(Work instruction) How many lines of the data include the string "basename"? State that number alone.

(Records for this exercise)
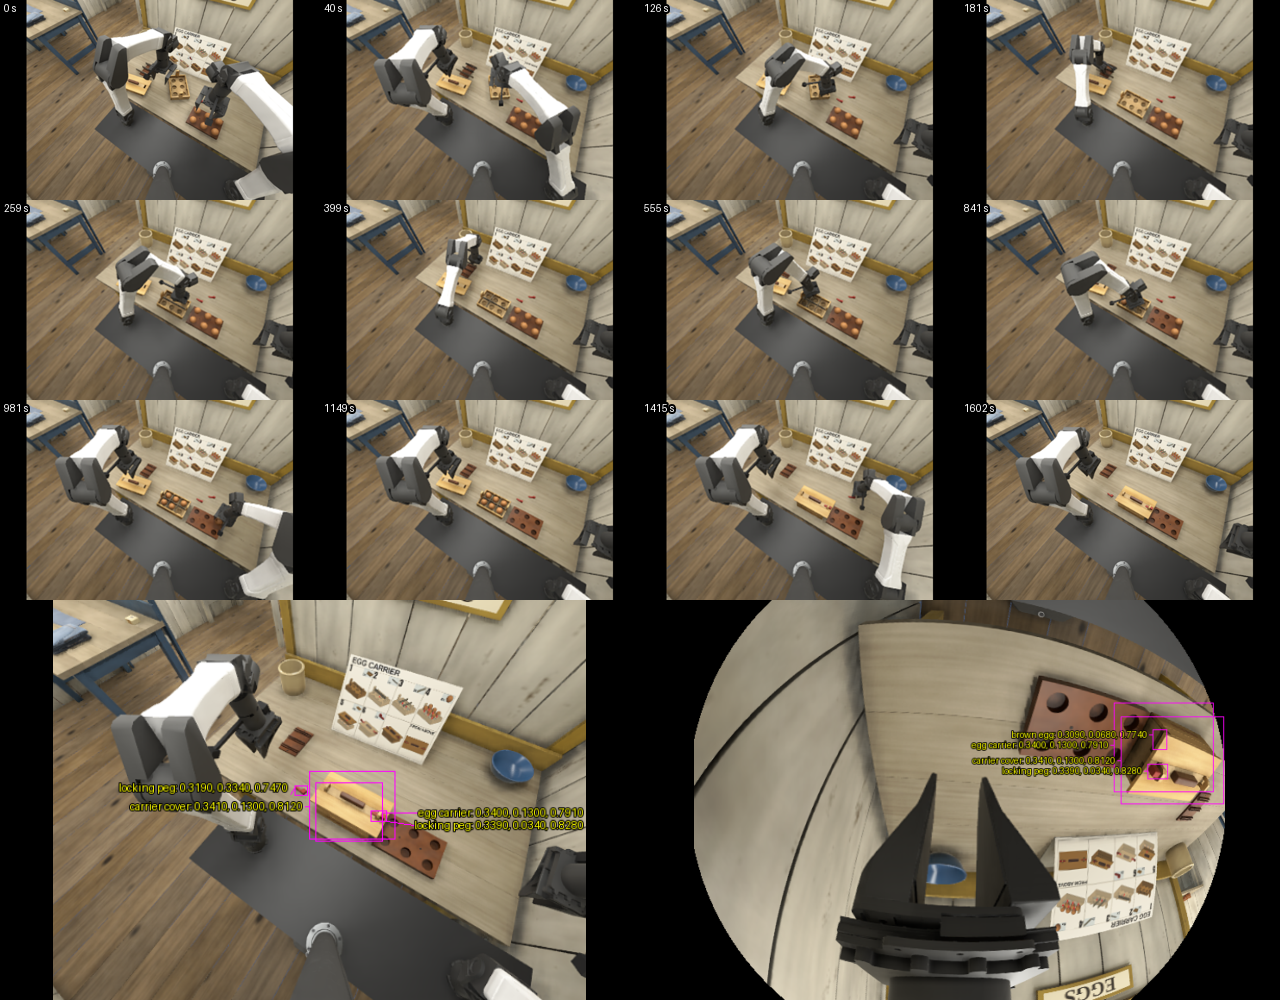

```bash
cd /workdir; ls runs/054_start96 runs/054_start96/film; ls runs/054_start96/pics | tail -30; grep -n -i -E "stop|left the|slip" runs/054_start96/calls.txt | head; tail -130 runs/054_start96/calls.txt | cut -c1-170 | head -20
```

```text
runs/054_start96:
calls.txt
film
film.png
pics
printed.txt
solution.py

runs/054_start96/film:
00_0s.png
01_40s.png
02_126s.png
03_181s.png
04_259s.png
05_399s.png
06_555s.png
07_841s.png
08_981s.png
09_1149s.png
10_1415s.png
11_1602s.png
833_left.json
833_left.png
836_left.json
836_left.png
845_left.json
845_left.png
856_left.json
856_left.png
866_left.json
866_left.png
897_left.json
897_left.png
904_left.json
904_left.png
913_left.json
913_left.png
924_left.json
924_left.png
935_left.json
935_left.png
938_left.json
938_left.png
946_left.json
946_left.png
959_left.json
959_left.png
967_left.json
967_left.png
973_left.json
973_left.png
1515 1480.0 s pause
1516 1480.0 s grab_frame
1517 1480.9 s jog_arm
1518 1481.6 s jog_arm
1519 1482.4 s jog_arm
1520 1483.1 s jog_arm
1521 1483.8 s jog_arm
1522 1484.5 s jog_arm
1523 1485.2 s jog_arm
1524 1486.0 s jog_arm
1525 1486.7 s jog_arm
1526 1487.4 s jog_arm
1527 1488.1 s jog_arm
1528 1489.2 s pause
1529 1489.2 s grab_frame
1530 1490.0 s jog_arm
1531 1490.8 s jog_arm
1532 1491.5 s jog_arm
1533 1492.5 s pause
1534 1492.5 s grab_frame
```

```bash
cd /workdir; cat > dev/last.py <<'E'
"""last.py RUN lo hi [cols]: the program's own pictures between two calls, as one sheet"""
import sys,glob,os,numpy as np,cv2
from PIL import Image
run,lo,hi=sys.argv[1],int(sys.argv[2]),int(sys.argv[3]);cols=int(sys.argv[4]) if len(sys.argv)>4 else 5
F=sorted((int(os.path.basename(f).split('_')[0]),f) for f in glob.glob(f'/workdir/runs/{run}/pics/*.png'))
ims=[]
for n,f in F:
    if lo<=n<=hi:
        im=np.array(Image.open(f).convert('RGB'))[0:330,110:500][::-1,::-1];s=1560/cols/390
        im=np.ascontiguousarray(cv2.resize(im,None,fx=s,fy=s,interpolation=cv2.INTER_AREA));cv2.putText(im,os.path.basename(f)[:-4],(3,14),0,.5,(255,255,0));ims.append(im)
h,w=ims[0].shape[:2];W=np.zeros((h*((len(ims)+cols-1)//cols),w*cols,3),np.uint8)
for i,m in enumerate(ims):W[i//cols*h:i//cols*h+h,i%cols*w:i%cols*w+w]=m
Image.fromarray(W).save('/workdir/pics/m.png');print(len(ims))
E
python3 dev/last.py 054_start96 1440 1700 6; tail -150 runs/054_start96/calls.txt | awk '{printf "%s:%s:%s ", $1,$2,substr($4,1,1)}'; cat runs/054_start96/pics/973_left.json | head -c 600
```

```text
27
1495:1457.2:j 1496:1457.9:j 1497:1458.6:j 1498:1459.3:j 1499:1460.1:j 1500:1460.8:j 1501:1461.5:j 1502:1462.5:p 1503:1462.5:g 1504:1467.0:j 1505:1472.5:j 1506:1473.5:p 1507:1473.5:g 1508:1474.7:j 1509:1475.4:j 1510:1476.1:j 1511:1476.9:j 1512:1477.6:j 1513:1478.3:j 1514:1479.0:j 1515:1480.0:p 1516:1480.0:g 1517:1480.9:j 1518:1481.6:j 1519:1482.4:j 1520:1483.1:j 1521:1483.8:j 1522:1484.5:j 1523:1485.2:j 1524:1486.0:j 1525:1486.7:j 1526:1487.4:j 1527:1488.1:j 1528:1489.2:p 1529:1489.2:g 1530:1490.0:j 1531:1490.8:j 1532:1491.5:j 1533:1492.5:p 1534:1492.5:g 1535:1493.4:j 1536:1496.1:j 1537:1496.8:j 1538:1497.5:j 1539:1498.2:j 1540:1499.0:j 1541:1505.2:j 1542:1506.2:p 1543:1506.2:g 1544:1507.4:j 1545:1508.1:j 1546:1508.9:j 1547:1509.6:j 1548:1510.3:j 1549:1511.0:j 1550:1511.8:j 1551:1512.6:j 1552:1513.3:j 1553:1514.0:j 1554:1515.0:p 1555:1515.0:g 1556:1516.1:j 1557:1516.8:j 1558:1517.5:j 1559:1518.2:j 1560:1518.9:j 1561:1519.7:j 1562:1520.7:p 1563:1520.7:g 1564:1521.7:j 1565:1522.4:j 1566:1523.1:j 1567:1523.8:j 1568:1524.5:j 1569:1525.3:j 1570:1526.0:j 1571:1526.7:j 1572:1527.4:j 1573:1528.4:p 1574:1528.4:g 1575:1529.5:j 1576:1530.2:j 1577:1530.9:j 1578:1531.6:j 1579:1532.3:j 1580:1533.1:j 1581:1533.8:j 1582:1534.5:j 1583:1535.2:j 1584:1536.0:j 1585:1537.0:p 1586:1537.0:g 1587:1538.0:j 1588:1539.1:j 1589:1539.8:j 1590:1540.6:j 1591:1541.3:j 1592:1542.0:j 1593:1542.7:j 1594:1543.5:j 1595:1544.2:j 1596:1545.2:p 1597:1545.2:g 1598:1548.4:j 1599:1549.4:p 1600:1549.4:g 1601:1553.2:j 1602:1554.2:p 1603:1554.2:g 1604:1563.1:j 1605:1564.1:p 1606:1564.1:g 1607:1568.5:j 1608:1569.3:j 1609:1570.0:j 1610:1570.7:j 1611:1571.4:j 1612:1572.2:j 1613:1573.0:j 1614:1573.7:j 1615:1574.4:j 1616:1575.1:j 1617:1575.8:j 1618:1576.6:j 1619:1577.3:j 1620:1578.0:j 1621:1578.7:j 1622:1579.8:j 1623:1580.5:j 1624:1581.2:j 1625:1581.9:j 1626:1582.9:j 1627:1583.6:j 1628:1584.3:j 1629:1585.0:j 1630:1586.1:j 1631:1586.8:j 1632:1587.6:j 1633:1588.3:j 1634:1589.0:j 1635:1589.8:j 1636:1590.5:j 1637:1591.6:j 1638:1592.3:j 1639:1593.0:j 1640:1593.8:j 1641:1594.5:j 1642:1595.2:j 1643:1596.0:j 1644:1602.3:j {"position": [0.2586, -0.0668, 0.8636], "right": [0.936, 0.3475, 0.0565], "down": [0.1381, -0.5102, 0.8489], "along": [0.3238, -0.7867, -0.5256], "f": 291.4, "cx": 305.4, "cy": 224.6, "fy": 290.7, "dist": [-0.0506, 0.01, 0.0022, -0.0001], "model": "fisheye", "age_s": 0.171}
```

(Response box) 2